Originalist Roots of Substantive Due Process
BYU Clark Memorandum, Fall 2009
8 Pages Posted: 3 Jul 2009 Last revised: 9 Jun 2015
Date Written: July 2, 2009
The notion of “substantive” due process originated in Sir Edward Coke’s notion of a “higher-law” constitutionalism that understood natural and customary rights as limits on crown prerogatives and perhaps even parliamentary lawmaking. The American colonies adopted higher-law constitutionalism in their revolutionary struggle, carried it with them through independence and constitutional ratification, and constitutionalized it in the Fifth Amendment Due Process Clause.
Substantive due process of law is made textually consistent with the Fifth Amendment Due Process Clause by the normative definition of “law” inherited from the classical natural law tradition, which maintained that an unjust law was not really a law.
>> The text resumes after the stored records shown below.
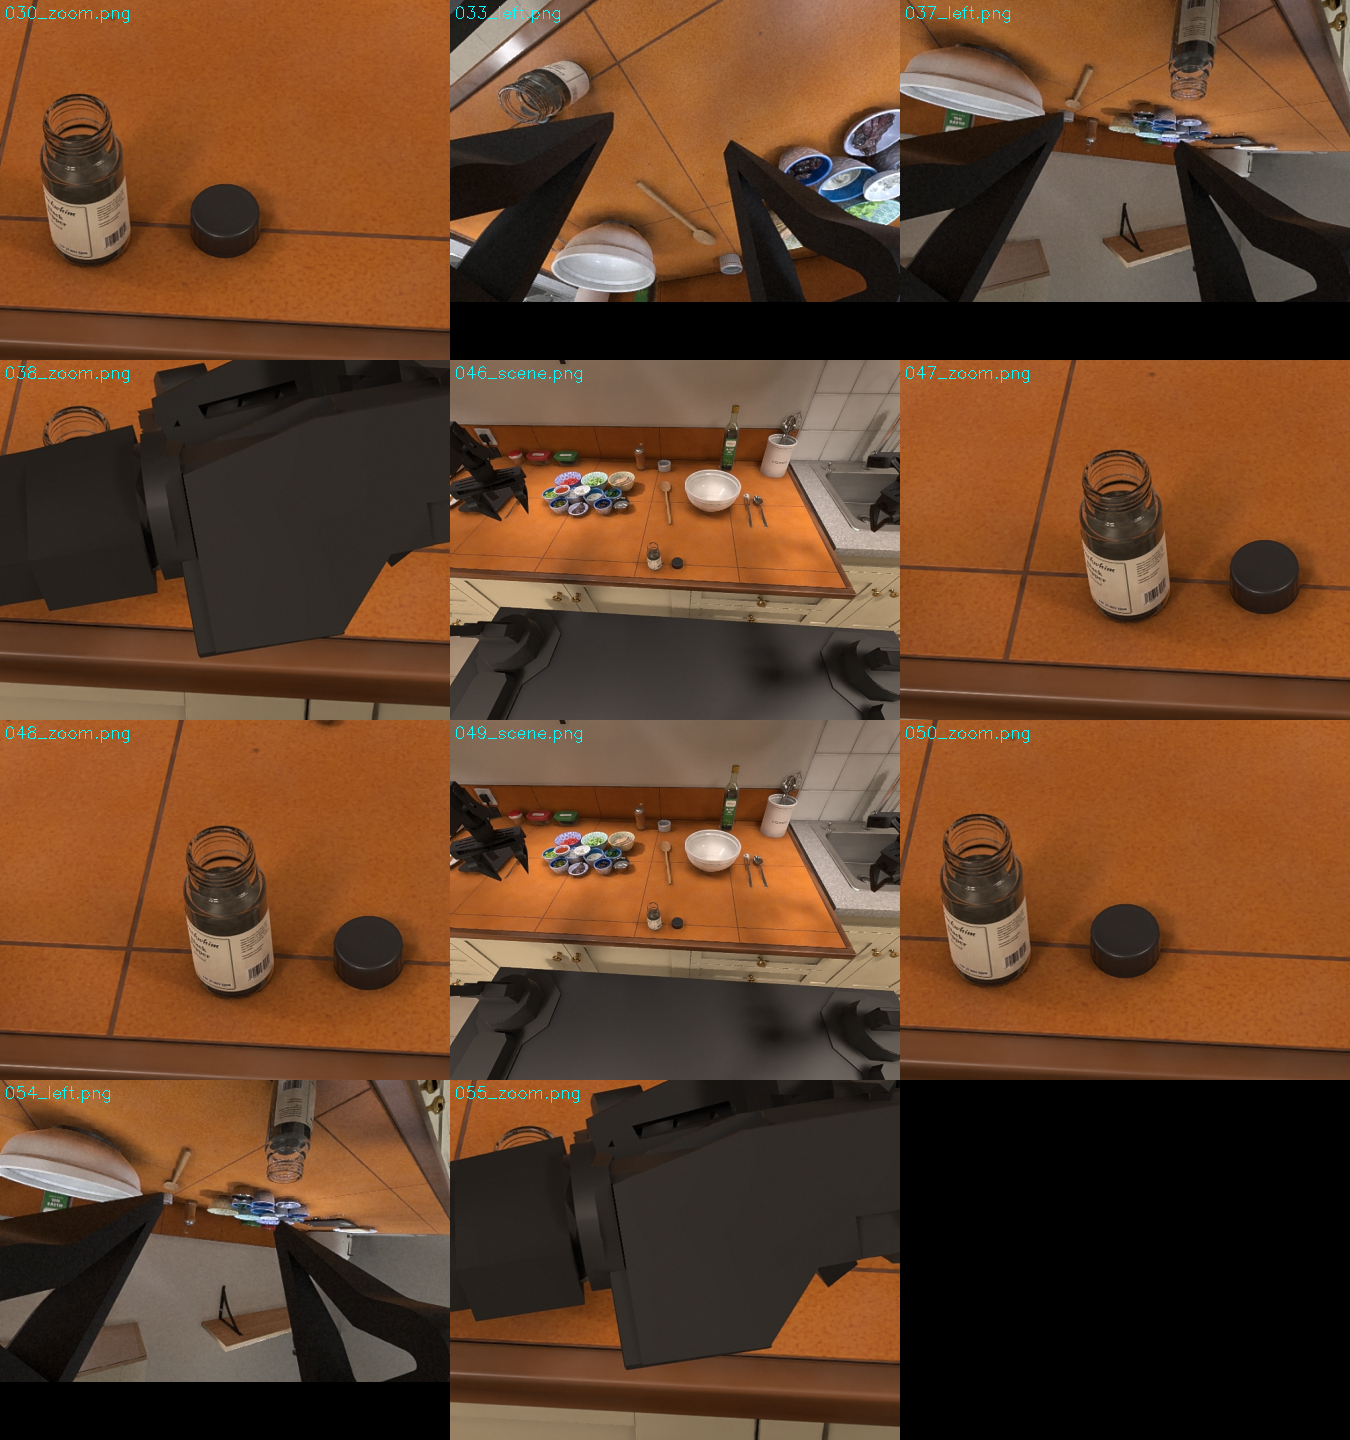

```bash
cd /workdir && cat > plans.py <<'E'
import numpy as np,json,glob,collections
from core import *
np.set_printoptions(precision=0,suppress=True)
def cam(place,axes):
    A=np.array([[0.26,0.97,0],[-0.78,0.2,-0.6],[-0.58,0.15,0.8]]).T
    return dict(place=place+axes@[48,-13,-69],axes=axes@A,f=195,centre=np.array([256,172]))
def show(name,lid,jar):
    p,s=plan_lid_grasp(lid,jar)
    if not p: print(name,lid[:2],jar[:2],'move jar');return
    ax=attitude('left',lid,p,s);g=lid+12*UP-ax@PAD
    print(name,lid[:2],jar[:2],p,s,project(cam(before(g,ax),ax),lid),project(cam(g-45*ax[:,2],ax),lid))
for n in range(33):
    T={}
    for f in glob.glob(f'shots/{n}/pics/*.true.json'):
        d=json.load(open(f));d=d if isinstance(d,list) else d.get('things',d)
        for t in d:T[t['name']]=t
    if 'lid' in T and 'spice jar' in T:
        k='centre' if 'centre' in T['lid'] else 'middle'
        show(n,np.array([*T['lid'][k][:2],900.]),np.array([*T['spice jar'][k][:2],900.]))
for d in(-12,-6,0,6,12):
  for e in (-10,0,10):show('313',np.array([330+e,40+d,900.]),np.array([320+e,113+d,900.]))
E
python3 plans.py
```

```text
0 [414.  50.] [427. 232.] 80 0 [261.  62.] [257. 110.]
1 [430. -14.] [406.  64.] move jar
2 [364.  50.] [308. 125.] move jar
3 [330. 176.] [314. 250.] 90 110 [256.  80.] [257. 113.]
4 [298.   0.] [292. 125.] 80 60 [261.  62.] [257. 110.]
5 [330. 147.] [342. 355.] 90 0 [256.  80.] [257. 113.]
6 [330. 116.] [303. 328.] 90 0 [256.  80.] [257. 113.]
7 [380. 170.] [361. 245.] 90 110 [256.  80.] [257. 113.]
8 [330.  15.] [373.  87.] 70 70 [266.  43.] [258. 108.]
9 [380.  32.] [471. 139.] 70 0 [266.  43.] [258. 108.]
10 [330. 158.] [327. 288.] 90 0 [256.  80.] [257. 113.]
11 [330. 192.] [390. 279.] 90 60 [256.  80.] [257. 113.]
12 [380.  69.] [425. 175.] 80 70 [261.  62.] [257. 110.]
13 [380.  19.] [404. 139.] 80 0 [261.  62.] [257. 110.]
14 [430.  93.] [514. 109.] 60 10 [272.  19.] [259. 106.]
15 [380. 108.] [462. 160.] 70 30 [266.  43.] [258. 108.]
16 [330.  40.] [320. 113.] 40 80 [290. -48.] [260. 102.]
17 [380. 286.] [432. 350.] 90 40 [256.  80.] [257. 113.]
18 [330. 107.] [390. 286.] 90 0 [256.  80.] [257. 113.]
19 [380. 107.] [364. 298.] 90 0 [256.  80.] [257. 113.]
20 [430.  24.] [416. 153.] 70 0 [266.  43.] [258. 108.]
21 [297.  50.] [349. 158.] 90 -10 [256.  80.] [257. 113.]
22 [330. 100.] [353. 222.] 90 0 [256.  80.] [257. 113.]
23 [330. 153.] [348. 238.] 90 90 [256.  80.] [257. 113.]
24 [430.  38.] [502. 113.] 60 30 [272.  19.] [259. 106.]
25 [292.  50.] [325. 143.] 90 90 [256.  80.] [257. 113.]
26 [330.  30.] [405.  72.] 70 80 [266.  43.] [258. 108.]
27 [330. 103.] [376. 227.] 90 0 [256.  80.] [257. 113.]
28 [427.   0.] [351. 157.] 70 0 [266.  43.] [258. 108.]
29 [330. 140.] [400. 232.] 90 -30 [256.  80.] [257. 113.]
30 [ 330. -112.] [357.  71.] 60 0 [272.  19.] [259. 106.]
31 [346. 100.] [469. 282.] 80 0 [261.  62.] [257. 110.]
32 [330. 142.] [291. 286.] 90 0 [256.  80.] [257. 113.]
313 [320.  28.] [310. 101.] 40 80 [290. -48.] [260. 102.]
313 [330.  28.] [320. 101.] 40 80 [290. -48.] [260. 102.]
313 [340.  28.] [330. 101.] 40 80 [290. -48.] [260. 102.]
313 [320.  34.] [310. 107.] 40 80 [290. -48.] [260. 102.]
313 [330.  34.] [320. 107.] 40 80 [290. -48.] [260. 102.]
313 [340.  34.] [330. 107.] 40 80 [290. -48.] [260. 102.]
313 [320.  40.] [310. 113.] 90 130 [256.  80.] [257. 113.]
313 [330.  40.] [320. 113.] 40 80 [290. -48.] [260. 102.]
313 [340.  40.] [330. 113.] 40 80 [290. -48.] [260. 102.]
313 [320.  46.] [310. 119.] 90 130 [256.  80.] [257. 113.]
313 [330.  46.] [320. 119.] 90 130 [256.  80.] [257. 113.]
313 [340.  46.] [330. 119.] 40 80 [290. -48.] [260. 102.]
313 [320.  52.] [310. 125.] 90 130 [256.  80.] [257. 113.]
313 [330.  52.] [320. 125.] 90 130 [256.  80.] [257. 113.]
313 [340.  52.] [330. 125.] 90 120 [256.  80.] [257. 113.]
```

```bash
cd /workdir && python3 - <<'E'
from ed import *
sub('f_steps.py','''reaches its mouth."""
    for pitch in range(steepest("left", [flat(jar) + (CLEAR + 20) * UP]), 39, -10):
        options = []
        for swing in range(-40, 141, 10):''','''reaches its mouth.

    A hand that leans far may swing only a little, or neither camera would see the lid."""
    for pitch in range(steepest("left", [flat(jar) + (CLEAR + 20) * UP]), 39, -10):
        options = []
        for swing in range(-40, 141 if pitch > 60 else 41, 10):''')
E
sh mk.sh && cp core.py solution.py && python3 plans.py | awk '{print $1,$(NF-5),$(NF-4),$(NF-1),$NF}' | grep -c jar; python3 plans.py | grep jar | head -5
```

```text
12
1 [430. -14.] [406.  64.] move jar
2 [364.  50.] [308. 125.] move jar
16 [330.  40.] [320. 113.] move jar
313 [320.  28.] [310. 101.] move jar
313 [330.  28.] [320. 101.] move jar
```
Deprivations of life, liberty, or property effected on the authority of unjust legislative acts did not comply with the law of the land or the due process of law, because regardless of the process such acts afforded, the deprivations they imposed were not accomplished by a true “law.” The classical understanding of law and the substantive understanding of the due process of law that it underwrote are evident in legal dictionaries and in judicial decisions and arguments of counsel during the years immediately before and after ratification of the Bill of Rights in 1791. On balance, these authorities show that one widely held public understanding of the Fifth Amendment Due Process Clause in the late eighteenth century included judicial protection of unenumerated substantive rights against congressional encroachment.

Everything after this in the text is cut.